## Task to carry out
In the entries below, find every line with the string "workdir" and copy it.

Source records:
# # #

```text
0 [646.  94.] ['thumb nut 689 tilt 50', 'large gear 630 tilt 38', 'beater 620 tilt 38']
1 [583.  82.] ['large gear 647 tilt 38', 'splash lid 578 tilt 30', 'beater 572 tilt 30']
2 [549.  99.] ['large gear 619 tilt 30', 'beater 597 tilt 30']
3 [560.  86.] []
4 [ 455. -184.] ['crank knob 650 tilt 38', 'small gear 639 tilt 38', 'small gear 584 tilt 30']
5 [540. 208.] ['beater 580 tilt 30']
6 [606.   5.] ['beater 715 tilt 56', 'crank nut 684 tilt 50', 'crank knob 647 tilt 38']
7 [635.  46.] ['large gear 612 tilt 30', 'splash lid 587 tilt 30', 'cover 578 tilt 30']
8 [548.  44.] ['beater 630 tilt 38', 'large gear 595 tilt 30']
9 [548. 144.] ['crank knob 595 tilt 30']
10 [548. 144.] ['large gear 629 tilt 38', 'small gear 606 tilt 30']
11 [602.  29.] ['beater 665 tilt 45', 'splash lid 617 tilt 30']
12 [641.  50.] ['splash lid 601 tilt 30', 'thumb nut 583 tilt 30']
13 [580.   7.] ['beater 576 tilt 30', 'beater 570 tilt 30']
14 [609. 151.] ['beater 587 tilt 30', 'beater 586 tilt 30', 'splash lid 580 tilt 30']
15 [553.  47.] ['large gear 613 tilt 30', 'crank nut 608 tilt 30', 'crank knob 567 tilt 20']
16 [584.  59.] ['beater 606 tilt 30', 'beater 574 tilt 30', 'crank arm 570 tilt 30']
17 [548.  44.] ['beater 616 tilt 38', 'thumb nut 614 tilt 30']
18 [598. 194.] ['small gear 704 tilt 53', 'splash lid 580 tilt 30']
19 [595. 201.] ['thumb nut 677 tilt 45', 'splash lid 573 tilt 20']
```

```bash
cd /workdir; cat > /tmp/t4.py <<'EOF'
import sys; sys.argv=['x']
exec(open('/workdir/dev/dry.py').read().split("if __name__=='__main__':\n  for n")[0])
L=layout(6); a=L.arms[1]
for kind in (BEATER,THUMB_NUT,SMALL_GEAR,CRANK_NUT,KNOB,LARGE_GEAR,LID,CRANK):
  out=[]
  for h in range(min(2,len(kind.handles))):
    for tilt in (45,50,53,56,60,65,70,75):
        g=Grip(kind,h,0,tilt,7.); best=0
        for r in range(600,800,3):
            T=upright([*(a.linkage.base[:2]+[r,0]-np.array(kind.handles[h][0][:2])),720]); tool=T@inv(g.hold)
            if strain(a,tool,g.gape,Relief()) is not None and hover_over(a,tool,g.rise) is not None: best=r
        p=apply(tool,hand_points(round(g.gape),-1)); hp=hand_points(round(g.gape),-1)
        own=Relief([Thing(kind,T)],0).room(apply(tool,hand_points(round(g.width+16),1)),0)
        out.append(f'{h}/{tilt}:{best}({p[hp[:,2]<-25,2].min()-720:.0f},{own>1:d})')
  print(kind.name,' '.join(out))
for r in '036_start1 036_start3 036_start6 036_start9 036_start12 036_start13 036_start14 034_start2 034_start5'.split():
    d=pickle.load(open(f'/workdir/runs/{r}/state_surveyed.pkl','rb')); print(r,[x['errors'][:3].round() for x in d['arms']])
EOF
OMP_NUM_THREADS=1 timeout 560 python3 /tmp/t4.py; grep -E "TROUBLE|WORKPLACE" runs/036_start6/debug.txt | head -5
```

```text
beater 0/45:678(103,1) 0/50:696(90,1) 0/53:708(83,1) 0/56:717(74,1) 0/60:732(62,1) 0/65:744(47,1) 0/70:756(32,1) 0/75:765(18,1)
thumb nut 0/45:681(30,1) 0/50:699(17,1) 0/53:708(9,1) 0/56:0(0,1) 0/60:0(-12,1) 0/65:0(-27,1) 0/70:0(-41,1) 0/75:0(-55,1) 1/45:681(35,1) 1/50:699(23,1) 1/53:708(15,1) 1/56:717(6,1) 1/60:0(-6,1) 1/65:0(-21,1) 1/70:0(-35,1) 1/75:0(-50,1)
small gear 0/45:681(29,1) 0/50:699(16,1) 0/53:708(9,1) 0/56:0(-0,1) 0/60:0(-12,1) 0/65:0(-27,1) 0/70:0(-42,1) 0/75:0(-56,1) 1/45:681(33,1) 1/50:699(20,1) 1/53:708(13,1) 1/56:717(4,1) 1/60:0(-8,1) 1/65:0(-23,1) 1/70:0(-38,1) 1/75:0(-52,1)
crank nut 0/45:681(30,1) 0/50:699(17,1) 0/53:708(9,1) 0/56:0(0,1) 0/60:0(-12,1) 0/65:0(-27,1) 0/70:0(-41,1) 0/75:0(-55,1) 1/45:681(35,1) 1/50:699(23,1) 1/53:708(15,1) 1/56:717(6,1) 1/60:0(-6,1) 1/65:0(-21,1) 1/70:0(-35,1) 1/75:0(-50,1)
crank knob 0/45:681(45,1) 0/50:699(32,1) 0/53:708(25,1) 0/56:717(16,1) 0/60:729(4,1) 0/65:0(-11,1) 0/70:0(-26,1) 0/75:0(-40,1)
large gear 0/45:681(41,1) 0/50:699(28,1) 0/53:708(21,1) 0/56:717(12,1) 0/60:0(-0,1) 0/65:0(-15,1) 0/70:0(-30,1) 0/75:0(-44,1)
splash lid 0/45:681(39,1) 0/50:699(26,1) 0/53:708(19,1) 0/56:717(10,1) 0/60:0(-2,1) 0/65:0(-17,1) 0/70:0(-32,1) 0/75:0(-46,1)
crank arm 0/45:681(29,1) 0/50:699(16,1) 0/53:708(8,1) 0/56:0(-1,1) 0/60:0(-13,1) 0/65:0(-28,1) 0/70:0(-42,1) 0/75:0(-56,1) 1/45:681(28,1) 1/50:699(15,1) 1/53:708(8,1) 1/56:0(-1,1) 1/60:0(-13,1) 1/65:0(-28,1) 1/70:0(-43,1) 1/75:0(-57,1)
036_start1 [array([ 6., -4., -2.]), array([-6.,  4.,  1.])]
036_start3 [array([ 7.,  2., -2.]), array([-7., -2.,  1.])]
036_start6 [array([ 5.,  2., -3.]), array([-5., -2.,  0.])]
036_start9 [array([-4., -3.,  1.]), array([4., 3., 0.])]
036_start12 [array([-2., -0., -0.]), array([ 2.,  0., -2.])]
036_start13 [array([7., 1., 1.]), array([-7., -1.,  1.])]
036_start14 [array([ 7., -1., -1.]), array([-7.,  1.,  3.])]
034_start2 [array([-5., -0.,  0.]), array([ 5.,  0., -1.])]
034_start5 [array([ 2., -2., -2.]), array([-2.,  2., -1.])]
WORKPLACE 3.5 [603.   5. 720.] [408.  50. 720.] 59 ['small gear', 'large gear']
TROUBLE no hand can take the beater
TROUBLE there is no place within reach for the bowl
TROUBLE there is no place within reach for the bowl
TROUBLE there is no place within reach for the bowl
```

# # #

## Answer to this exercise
cd /workdir; cat > /tmp/t4.py <<'EOF'
exec(open('/workdir/dev/dry.py').read().split("if __name__=='__main__':\n  for n")[0])
    d=pickle.load(open(f'/workdir/runs/{r}/state_surveyed.pkl','rb')); print(r,[x['errors'][:3].round() for x in d['arms']])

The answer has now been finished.